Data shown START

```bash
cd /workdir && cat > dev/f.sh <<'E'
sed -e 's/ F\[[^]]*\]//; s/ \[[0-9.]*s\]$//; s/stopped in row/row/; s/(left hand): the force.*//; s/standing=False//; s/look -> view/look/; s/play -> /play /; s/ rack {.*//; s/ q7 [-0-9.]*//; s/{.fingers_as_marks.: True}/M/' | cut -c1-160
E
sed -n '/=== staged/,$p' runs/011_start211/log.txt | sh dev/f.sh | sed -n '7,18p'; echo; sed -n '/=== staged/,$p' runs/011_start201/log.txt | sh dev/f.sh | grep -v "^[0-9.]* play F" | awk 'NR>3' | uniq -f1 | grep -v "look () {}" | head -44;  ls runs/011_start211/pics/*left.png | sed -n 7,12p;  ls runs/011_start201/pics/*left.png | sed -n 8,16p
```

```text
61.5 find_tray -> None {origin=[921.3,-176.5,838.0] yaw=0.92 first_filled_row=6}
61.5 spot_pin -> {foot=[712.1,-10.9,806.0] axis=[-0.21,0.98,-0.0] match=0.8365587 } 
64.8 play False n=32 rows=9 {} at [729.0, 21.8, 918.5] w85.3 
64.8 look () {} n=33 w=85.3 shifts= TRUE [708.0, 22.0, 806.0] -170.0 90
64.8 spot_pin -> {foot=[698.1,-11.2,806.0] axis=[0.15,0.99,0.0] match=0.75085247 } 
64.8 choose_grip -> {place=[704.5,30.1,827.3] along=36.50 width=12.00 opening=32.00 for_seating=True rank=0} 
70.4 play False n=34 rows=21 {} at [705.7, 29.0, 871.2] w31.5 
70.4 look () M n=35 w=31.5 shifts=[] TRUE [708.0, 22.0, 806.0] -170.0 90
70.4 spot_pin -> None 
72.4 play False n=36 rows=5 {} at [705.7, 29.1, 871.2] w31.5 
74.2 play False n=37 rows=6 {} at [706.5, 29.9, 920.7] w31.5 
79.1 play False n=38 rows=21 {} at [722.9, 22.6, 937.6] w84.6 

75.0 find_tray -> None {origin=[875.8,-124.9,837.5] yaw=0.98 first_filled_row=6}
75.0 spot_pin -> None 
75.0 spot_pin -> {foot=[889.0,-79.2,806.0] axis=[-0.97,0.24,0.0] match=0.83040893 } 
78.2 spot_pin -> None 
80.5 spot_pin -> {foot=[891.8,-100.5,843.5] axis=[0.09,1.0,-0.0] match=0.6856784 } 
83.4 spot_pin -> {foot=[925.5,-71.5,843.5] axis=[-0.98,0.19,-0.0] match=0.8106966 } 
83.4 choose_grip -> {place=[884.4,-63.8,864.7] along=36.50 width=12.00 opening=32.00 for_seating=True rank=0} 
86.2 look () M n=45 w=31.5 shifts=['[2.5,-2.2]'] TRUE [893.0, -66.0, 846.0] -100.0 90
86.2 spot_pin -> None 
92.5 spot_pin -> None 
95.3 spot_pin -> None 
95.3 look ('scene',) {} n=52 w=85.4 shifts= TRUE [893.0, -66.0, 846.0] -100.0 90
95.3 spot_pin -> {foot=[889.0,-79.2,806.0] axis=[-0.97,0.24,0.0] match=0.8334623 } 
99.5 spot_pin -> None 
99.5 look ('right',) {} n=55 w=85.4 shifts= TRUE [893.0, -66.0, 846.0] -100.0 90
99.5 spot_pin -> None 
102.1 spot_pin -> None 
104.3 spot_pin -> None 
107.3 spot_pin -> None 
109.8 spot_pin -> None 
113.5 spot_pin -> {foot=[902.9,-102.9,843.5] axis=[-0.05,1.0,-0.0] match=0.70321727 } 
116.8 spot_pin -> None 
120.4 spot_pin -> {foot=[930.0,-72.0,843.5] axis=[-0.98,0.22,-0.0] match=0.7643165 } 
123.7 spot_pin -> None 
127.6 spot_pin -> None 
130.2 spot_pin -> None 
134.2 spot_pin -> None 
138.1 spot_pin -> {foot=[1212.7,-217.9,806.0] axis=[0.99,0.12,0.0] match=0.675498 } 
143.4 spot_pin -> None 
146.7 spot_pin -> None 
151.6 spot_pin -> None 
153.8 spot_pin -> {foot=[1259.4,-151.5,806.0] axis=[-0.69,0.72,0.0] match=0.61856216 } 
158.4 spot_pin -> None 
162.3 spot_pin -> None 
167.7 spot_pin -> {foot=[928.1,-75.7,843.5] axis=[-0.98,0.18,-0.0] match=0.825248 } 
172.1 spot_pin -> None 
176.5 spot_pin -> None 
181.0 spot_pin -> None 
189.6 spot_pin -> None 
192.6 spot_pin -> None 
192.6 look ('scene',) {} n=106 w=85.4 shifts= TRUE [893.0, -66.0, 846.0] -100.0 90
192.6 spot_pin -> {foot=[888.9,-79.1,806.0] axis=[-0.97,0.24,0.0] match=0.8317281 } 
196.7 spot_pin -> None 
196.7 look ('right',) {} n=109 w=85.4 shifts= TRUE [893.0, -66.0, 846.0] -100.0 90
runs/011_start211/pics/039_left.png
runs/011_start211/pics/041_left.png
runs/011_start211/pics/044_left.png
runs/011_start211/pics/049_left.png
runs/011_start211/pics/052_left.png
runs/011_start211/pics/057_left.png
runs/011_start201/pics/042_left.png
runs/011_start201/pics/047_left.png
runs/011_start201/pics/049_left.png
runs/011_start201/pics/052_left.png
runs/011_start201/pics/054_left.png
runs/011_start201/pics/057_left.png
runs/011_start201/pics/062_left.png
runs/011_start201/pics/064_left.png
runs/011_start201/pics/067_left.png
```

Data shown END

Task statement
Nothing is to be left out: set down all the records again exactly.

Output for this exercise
```bash
cd /workdir && cat > dev/f.sh <<'E'
sed -e 's/ F\[[^]]*\]//; s/ \[[0-9.]*s\]$//; s/stopped in row/row/; s/(left hand): the force.*//; s/standing=False//; s/look -> view/look/; s/play -> /play /; s/ rack {.*//; s/ q7 [-0-9.]*//; s/{.fingers_as_marks.: True}/M/' | cut -c1-160
E
sed -n '/=== staged/,$p' runs/011_start211/log.txt | sh dev/f.sh | sed -n '7,18p'; echo; sed -n '/=== staged/,$p' runs/011_start201/log.txt | sh dev/f.sh | grep -v "^[0-9.]* play F" | awk 'NR>3' | uniq -f1 | grep -v "look () {}" | head -44;  ls runs/011_start211/pics/*left.png | sed -n 7,12p;  ls runs/011_start201/pics/*left.png | sed -n 8,16p
```

```text
61.5 find_tray -> None {origin=[921.3,-176.5,838.0] yaw=0.92 first_filled_row=6}
61.5 spot_pin -> {foot=[712.1,-10.9,806.0] axis=[-0.21,0.98,-0.0] match=0.8365587 } 
64.8 play False n=32 rows=9 {} at [729.0, 21.8, 918.5] w85.3 
64.8 look () {} n=33 w=85.3 shifts= TRUE [708.0, 22.0, 806.0] -170.0 90
64.8 spot_pin -> {foot=[698.1,-11.2,806.0] axis=[0.15,0.99,0.0] match=0.75085247 } 
64.8 choose_grip -> {place=[704.5,30.1,827.3] along=36.50 width=12.00 opening=32.00 for_seating=True rank=0} 
70.4 play False n=34 rows=21 {} at [705.7, 29.0, 871.2] w31.5 
70.4 look () M n=35 w=31.5 shifts=[] TRUE [708.0, 22.0, 806.0] -170.0 90
70.4 spot_pin -> None 
72.4 play False n=36 rows=5 {} at [705.7, 29.1, 871.2] w31.5 
74.2 play False n=37 rows=6 {} at [706.5, 29.9, 920.7] w31.5 
79.1 play False n=38 rows=21 {} at [722.9, 22.6, 937.6] w84.6 

75.0 find_tray -> None {origin=[875.8,-124.9,837.5] yaw=0.98 first_filled_row=6}
75.0 spot_pin -> None 
75.0 spot_pin -> {foot=[889.0,-79.2,806.0] axis=[-0.97,0.24,0.0] match=0.83040893 } 
78.2 spot_pin -> None 
80.5 spot_pin -> {foot=[891.8,-100.5,843.5] axis=[0.09,1.0,-0.0] match=0.6856784 } 
83.4 spot_pin -> {foot=[925.5,-71.5,843.5] axis=[-0.98,0.19,-0.0] match=0.8106966 } 
83.4 choose_grip -> {place=[884.4,-63.8,864.7] along=36.50 width=12.00 opening=32.00 for_seating=True rank=0} 
86.2 look () M n=45 w=31.5 shifts=['[2.5,-2.2]'] TRUE [893.0, -66.0, 846.0] -100.0 90
86.2 spot_pin -> None 
92.5 spot_pin -> None 
95.3 spot_pin -> None 
95.3 look ('scene',) {} n=52 w=85.4 shifts= TRUE [893.0, -66.0, 846.0] -100.0 90
95.3 spot_pin -> {foot=[889.0,-79.2,806.0] axis=[-0.97,0.24,0.0] match=0.8334623 } 
99.5 spot_pin -> None 
99.5 look ('right',) {} n=55 w=85.4 shifts= TRUE [893.0, -66.0, 846.0] -100.0 90
99.5 spot_pin -> None 
102.1 spot_pin -> None 
104.3 spot_pin -> None 
107.3 spot_pin -> None 
109.8 spot_pin -> None 
113.5 spot_pin -> {foot=[902.9,-102.9,843.5] axis=[-0.05,1.0,-0.0] match=0.70321727 } 
116.8 spot_pin -> None 
120.4 spot_pin -> {foot=[930.0,-72.0,843.5] axis=[-0.98,0.22,-0.0] match=0.7643165 } 
123.7 spot_pin -> None 
127.6 spot_pin -> None 
130.2 spot_pin -> None 
134.2 spot_pin -> None 
138.1 spot_pin -> {foot=[1212.7,-217.9,806.0] axis=[0.99,0.12,0.0] match=0.675498 } 
143.4 spot_pin -> None 
146.7 spot_pin -> None 
151.6 spot_pin -> None 
153.8 spot_pin -> {foot=[1259.4,-151.5,806.0] axis=[-0.69,0.72,0.0] match=0.61856216 } 
158.4 spot_pin -> None 
162.3 spot_pin -> None 
167.7 spot_pin -> {foot=[928.1,-75.7,843.5] axis=[-0.98,0.18,-0.0] match=0.825248 } 
172.1 spot_pin -> None 
176.5 spot_pin -> None 
181.0 spot_pin -> None 
189.6 spot_pin -> None 
192.6 spot_pin -> None 
192.6 look ('scene',) {} n=106 w=85.4 shifts= TRUE [893.0, -66.0, 846.0] -100.0 90
192.6 spot_pin -> {foot=[888.9,-79.1,806.0] axis=[-0.97,0.24,0.0] match=0.8317281 } 
196.7 spot_pin -> None 
196.7 look ('right',) {} n=109 w=85.4 shifts= TRUE [893.0, -66.0, 846.0] -100.0 90
runs/011_start211/pics/039_left.png
runs/011_start211/pics/041_left.png
runs/011_start211/pics/044_left.png
runs/011_start211/pics/049_left.png
runs/011_start211/pics/052_left.png
runs/011_start211/pics/057_left.png
runs/011_start201/pics/042_left.png
runs/011_start201/pics/047_left.png
runs/011_start201/pics/049_left.png
runs/011_start201/pics/052_left.png
runs/011_start201/pics/054_left.png
runs/011_start201/pics/057_left.png
runs/011_start201/pics/062_left.png
runs/011_start201/pics/064_left.png
runs/011_start201/pics/067_left.png
```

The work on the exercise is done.